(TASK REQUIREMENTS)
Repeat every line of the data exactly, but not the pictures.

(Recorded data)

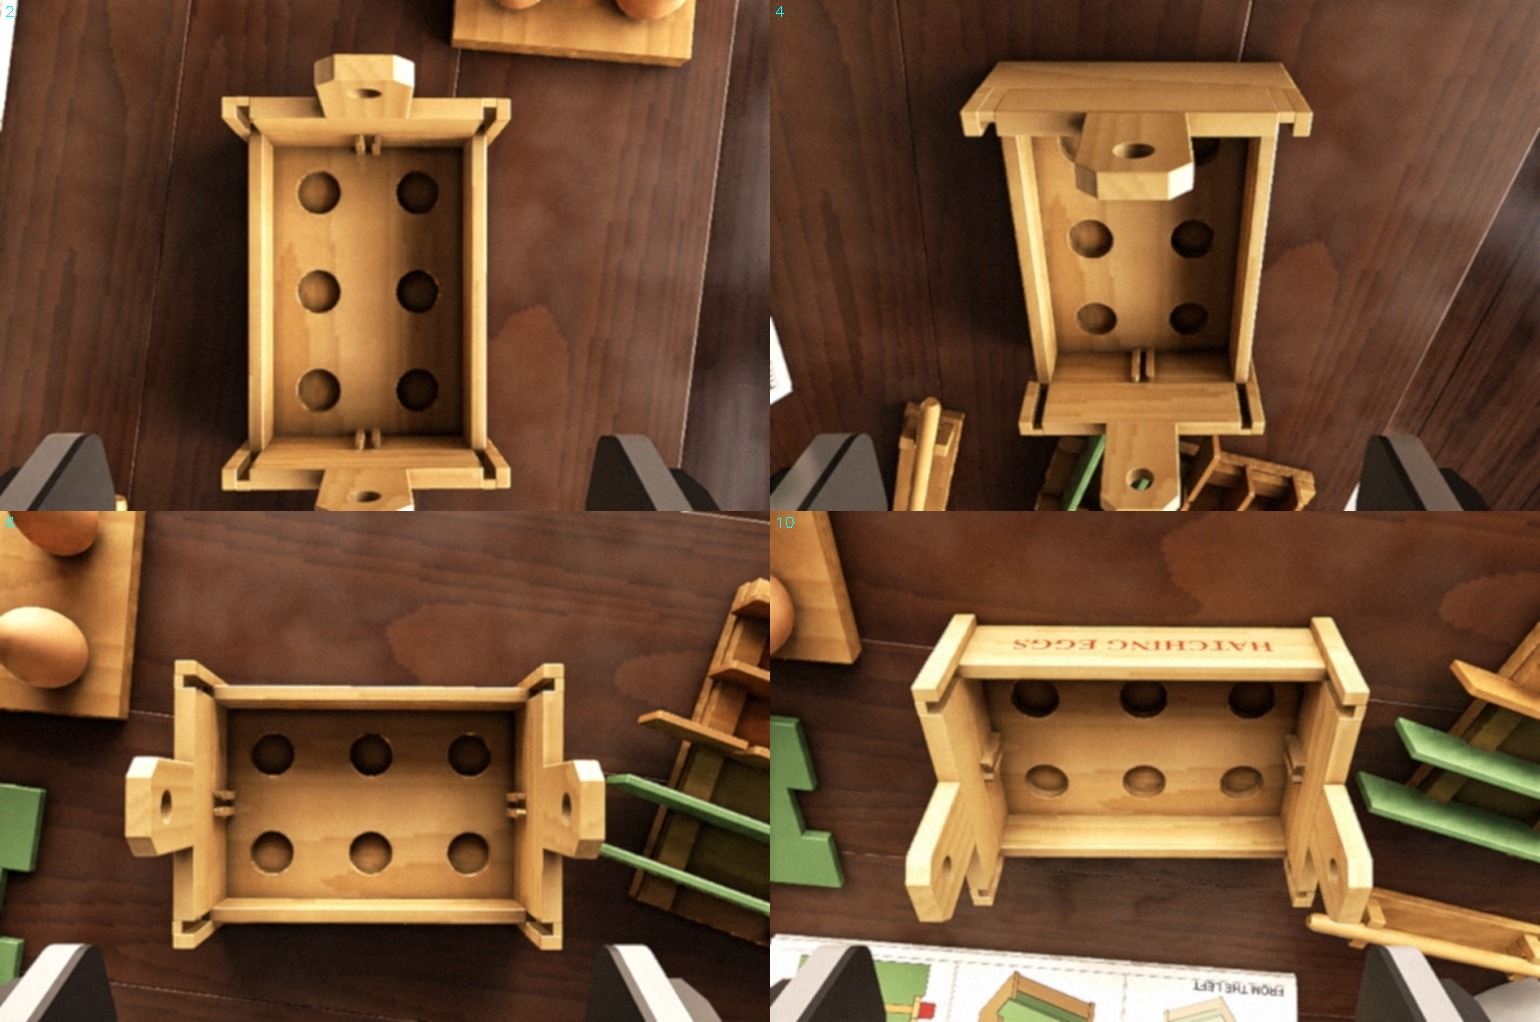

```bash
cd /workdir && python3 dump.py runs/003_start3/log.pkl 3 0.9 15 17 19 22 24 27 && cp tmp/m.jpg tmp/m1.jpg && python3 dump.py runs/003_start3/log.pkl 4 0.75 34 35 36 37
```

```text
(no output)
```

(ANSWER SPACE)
```bash
cd /workdir && python3 dump.py runs/003_start3/log.pkl 3 0.9 15 17 19 22 24 27 && cp tmp/m.jpg tmp/m1.jpg && python3 dump.py runs/003_start3/log.pkl 4 0.75 34 35 36 37
```

```text
(no output)
```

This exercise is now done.